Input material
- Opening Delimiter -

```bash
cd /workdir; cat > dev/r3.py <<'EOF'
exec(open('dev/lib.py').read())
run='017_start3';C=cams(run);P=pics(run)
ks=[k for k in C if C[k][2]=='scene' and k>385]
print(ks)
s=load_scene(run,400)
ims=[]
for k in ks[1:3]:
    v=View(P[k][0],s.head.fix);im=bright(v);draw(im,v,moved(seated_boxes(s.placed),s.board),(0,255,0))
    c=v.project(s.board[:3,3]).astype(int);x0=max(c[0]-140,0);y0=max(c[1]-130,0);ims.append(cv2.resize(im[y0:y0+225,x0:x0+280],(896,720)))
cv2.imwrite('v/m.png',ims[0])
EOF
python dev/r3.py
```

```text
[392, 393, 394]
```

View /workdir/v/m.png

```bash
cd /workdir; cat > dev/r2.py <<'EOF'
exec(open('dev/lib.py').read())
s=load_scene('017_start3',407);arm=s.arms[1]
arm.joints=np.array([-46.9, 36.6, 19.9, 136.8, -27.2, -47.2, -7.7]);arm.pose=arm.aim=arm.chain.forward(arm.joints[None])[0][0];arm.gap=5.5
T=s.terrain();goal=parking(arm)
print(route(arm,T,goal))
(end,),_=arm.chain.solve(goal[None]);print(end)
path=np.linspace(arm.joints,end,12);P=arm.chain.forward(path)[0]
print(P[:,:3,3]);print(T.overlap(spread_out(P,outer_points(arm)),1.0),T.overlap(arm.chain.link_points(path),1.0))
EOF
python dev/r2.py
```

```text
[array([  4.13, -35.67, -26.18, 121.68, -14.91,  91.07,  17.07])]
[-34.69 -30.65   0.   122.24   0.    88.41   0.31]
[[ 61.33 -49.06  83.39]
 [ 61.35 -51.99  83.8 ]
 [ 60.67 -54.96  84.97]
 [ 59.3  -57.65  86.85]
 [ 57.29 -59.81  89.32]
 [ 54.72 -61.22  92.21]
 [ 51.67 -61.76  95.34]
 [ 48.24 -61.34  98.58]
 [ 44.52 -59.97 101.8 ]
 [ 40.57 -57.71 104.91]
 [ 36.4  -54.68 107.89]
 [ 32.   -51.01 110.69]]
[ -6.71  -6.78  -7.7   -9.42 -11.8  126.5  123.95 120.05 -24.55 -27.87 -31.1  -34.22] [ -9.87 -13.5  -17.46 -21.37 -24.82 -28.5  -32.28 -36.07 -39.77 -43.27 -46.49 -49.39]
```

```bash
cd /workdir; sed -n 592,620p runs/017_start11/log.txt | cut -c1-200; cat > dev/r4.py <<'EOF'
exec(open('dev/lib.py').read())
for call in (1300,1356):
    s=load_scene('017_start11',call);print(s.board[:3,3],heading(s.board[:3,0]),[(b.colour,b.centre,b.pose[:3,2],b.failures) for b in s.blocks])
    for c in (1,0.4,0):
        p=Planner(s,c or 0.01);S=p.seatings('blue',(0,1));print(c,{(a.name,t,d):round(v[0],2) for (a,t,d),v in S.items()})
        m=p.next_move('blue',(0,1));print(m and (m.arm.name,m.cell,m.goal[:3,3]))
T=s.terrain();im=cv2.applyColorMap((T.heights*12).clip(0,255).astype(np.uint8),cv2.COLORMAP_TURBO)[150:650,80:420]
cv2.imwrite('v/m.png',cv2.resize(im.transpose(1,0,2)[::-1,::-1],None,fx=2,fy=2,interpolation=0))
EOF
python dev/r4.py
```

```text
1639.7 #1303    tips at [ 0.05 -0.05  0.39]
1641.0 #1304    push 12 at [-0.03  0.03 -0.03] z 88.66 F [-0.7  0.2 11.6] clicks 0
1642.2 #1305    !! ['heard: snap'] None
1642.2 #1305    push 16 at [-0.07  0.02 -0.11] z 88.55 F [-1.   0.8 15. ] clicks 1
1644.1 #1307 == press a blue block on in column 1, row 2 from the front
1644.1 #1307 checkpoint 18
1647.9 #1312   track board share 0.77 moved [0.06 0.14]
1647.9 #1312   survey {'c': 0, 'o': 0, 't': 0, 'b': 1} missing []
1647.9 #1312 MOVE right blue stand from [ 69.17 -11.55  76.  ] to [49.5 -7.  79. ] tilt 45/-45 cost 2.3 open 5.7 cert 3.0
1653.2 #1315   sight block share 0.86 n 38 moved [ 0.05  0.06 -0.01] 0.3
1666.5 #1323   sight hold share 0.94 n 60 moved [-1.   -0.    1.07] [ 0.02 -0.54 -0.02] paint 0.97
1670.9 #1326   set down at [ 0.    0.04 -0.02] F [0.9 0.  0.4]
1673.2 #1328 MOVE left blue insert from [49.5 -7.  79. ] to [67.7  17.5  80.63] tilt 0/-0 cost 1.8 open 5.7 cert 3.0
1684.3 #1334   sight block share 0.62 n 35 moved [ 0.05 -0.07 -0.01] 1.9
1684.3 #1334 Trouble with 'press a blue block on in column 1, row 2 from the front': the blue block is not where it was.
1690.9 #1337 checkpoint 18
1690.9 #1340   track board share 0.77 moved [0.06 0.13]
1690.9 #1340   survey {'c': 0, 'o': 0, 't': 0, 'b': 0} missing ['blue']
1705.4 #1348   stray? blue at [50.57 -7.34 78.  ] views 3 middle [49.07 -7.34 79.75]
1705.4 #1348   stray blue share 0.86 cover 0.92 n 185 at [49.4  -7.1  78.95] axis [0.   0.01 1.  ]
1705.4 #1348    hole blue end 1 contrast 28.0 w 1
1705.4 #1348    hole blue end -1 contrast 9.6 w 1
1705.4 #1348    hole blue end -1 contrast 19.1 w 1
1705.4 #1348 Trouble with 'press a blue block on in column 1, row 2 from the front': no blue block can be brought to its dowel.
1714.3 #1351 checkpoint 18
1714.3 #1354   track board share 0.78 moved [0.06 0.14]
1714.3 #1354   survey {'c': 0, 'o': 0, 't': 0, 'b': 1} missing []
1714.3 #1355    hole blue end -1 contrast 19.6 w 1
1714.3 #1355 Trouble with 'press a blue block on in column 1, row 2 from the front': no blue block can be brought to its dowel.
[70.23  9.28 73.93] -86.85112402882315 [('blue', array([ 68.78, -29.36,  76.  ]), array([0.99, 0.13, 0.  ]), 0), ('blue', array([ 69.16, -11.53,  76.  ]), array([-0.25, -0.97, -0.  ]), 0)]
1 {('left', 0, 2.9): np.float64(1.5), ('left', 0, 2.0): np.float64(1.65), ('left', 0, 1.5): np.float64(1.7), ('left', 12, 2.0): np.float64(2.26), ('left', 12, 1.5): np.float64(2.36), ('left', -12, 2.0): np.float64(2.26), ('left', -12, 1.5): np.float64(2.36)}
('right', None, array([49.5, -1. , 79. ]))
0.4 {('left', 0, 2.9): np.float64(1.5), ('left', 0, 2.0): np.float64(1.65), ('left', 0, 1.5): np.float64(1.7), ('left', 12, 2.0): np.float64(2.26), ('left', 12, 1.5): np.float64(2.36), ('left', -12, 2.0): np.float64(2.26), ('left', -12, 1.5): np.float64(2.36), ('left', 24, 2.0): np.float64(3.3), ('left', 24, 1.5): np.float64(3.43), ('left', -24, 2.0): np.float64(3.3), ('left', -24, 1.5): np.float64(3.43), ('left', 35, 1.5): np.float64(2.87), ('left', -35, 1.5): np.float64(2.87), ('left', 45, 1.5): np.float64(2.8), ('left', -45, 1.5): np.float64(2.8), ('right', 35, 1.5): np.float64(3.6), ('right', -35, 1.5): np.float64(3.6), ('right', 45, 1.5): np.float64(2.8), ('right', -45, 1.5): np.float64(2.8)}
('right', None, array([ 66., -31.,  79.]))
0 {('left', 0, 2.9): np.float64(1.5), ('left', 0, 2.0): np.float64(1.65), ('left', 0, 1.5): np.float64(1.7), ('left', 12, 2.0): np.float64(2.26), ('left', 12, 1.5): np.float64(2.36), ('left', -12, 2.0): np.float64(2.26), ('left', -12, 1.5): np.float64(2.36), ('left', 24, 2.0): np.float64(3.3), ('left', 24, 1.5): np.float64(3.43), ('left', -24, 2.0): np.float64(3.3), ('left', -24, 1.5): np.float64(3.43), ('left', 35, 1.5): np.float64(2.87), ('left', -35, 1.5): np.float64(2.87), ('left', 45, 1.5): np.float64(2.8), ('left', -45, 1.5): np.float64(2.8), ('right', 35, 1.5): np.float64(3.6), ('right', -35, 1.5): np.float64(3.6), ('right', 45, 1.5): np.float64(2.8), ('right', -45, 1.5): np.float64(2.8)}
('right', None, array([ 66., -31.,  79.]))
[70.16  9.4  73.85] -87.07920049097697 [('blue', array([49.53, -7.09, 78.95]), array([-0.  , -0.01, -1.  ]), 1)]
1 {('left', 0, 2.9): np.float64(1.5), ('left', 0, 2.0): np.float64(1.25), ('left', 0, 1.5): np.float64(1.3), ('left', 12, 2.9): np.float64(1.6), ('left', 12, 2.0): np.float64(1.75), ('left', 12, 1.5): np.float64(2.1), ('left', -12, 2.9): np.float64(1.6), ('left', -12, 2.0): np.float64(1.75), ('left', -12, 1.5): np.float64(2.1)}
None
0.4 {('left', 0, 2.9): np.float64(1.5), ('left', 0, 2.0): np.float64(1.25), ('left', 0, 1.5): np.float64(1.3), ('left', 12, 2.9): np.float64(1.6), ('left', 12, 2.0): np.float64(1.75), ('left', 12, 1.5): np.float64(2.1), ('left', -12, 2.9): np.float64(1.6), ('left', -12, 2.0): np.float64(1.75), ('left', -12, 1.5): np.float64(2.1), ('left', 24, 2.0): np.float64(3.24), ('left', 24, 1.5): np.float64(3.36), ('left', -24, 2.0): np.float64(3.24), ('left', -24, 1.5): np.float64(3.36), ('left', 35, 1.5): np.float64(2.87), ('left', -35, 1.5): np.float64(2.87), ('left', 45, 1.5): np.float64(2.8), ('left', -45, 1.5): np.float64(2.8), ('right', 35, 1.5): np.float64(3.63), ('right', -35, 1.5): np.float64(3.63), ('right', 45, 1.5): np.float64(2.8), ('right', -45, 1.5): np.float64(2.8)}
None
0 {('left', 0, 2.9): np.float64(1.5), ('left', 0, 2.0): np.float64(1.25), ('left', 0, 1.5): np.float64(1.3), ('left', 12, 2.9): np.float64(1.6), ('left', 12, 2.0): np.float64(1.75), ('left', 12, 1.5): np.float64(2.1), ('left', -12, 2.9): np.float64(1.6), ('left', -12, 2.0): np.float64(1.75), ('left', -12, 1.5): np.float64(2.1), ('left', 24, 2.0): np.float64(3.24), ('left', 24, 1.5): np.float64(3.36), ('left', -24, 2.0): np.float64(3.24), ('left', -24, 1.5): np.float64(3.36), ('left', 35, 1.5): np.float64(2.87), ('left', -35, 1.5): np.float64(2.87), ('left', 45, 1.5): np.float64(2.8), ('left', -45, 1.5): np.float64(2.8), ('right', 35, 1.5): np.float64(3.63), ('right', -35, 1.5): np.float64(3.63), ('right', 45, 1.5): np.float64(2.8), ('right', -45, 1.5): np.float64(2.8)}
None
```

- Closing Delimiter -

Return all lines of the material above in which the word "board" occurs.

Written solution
    v=View(P[k][0],s.head.fix);im=bright(v);draw(im,v,moved(seated_boxes(s.placed),s.board),(0,255,0))
    c=v.project(s.board[:3,3]).astype(int);x0=max(c[0]-140,0);y0=max(c[1]-130,0);ims.append(cv2.resize(im[y0:y0+225,x0:x0+280],(896,720)))
    s=load_scene('017_start11',call);print(s.board[:3,3],heading(s.board[:3,0]),[(b.colour,b.centre,b.pose[:3,2],b.failures) for b in s.blocks])
1647.9 #1312   track board share 0.77 moved [0.06 0.14]
1690.9 #1340   track board share 0.77 moved [0.06 0.13]
1714.3 #1354   track board share 0.78 moved [0.06 0.14]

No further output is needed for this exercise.